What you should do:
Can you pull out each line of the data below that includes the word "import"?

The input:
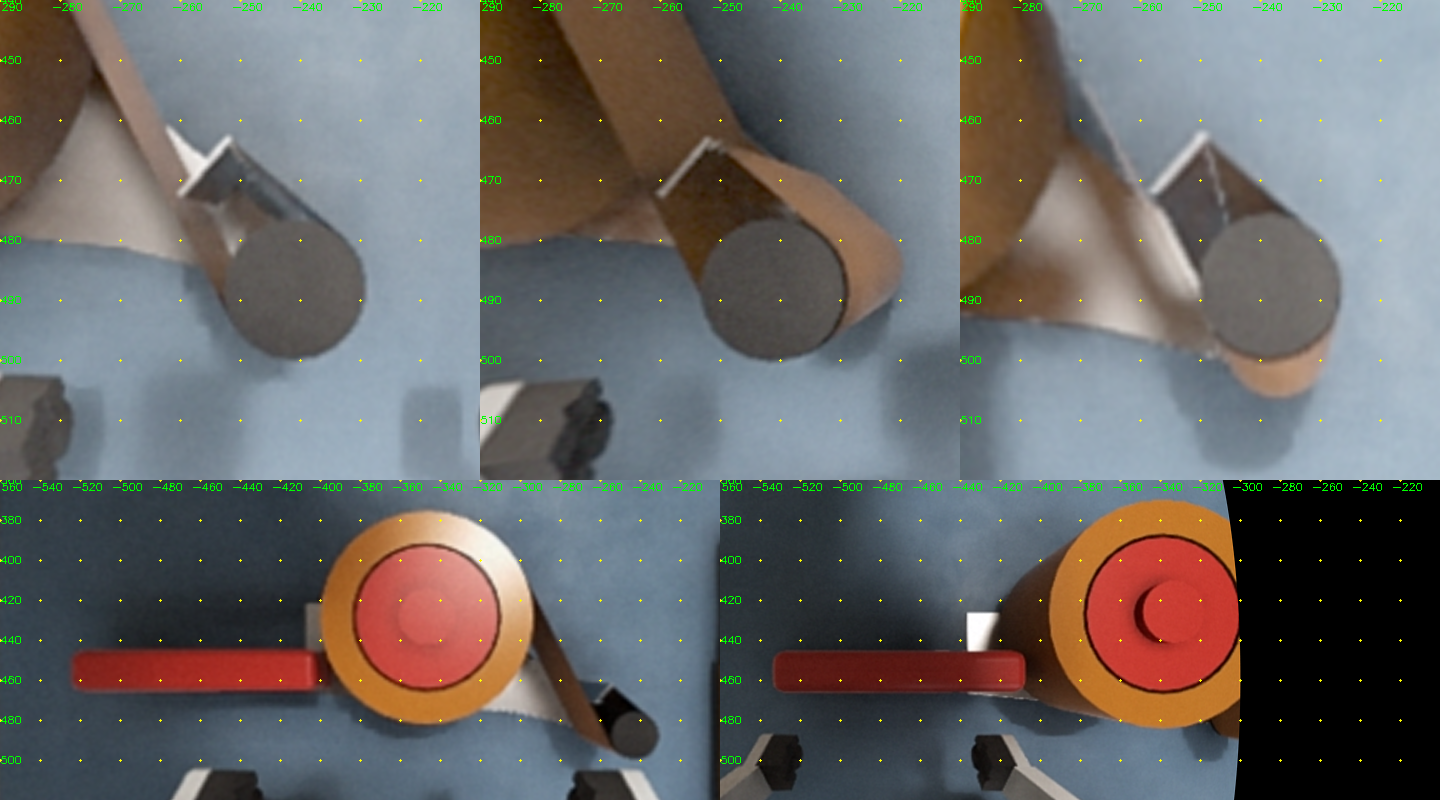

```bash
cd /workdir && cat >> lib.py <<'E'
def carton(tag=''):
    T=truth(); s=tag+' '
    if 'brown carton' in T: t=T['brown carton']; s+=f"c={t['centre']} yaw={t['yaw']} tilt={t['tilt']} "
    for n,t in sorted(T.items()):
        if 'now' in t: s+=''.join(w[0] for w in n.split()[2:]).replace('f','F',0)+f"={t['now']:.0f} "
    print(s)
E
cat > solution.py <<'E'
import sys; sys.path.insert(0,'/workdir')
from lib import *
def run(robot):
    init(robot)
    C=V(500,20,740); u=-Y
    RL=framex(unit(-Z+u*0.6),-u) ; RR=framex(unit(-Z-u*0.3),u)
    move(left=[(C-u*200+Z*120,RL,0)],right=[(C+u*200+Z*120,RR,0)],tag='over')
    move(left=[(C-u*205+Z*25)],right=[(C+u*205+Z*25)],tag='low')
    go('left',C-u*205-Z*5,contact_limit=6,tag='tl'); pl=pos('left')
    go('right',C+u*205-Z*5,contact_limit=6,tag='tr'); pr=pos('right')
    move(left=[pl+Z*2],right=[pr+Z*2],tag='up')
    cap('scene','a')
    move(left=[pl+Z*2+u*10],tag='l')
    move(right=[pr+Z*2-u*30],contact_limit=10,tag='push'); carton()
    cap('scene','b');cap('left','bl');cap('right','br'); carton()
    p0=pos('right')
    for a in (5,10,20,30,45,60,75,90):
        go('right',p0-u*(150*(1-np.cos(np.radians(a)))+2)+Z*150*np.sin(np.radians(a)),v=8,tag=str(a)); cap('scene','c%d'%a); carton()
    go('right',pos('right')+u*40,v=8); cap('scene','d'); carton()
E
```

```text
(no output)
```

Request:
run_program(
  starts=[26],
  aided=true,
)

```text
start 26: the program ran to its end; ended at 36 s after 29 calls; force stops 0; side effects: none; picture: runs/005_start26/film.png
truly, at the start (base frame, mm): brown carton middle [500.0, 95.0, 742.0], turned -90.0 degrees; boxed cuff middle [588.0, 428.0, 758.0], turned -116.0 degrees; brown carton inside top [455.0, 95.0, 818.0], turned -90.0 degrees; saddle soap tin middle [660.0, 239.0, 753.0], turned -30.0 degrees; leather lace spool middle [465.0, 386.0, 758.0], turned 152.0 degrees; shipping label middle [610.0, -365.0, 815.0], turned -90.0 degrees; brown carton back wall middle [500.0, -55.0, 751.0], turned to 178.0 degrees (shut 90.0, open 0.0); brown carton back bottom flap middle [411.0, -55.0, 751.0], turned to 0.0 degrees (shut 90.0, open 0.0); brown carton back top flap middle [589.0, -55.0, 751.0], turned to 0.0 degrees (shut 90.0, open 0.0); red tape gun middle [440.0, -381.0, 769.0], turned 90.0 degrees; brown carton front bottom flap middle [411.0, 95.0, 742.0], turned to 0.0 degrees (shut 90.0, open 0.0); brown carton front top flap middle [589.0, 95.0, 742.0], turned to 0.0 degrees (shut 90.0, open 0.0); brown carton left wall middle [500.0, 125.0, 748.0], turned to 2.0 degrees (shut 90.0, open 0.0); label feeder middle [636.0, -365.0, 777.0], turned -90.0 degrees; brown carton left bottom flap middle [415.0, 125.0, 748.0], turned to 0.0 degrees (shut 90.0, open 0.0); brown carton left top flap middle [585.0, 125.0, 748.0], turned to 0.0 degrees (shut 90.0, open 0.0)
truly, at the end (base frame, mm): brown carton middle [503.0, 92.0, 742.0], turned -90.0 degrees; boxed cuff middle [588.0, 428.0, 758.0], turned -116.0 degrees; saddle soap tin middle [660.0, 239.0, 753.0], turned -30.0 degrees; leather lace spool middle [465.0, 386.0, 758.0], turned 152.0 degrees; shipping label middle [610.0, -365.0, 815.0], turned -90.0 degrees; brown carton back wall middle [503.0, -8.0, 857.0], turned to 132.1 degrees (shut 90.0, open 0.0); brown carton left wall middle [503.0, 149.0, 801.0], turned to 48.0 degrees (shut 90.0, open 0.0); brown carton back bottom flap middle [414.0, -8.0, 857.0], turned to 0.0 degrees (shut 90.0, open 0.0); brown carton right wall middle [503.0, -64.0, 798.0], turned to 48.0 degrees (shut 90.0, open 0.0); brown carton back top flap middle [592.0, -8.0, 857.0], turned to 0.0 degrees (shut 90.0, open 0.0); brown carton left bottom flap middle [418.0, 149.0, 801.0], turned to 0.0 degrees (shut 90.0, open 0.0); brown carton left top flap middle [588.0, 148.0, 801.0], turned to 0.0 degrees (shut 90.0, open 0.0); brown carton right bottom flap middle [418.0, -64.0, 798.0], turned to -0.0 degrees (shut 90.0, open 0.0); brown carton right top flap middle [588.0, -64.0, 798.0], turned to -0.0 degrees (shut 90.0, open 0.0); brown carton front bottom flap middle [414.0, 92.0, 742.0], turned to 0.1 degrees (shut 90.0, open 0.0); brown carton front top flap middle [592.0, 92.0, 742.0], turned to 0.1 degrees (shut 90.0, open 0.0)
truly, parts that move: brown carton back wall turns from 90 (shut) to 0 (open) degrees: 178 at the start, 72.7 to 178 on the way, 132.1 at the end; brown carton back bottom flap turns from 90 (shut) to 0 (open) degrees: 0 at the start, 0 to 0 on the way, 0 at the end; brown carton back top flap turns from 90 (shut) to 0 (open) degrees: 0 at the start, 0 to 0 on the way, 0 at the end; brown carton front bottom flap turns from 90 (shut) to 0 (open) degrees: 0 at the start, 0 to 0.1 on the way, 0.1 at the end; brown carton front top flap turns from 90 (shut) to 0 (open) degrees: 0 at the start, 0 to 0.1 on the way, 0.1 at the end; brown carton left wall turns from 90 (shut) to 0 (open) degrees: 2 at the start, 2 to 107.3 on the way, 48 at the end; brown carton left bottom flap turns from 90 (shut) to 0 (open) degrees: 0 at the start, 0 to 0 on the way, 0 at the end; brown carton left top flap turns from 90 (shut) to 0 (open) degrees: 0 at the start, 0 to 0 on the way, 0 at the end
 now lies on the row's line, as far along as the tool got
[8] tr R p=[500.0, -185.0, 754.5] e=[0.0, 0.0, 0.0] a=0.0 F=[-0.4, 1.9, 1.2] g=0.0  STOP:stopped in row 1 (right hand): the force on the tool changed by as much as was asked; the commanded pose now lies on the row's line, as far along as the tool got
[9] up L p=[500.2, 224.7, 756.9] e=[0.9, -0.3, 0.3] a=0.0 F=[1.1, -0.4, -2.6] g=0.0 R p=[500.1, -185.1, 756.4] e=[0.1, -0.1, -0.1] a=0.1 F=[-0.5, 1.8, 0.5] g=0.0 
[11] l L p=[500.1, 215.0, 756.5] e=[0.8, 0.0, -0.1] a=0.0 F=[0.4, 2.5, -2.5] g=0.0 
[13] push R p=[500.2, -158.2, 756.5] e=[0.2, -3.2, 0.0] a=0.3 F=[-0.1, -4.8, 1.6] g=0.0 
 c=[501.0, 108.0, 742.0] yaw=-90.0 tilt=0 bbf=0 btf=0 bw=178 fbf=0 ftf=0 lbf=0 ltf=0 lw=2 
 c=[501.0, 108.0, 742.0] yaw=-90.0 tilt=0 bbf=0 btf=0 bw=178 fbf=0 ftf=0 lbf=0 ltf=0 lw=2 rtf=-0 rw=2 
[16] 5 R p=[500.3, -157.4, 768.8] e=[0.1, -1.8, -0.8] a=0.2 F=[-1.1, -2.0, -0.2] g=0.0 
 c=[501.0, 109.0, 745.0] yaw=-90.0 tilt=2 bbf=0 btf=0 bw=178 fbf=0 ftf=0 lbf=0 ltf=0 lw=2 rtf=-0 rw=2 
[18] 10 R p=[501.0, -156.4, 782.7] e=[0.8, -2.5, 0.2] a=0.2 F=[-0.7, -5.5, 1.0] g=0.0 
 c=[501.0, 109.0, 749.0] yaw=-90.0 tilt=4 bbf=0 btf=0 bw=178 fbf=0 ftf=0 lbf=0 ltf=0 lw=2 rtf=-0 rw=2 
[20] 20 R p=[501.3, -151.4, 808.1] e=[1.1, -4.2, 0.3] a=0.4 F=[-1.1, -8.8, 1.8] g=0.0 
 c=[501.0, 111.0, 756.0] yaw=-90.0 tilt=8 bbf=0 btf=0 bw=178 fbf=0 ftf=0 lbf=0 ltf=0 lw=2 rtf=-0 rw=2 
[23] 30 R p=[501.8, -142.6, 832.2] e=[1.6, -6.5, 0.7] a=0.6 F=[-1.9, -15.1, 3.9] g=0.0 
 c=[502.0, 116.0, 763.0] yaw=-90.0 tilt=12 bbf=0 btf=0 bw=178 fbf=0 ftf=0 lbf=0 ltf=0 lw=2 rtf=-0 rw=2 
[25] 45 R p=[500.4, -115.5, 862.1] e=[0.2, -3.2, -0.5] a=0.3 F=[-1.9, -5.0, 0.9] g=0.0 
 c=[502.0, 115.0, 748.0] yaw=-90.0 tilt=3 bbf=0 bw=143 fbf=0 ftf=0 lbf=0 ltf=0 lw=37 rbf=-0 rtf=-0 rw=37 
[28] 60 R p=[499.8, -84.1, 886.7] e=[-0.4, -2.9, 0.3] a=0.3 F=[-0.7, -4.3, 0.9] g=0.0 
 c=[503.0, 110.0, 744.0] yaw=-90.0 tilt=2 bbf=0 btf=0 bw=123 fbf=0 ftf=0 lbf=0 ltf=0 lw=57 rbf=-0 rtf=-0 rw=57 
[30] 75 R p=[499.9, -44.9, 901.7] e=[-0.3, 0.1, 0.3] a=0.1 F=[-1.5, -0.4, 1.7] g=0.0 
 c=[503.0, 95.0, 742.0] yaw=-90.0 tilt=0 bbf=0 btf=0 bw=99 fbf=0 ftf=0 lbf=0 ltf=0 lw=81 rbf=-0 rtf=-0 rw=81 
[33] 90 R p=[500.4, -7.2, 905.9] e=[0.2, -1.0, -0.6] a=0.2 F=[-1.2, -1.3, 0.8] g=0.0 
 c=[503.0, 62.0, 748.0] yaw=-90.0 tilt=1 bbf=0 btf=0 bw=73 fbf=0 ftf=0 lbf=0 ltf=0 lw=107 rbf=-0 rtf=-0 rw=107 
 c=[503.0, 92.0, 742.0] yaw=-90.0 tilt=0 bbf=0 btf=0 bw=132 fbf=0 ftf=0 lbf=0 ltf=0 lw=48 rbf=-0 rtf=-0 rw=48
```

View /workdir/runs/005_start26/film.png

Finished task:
import sys; sys.path.insert(0,'/workdir')
from lib import *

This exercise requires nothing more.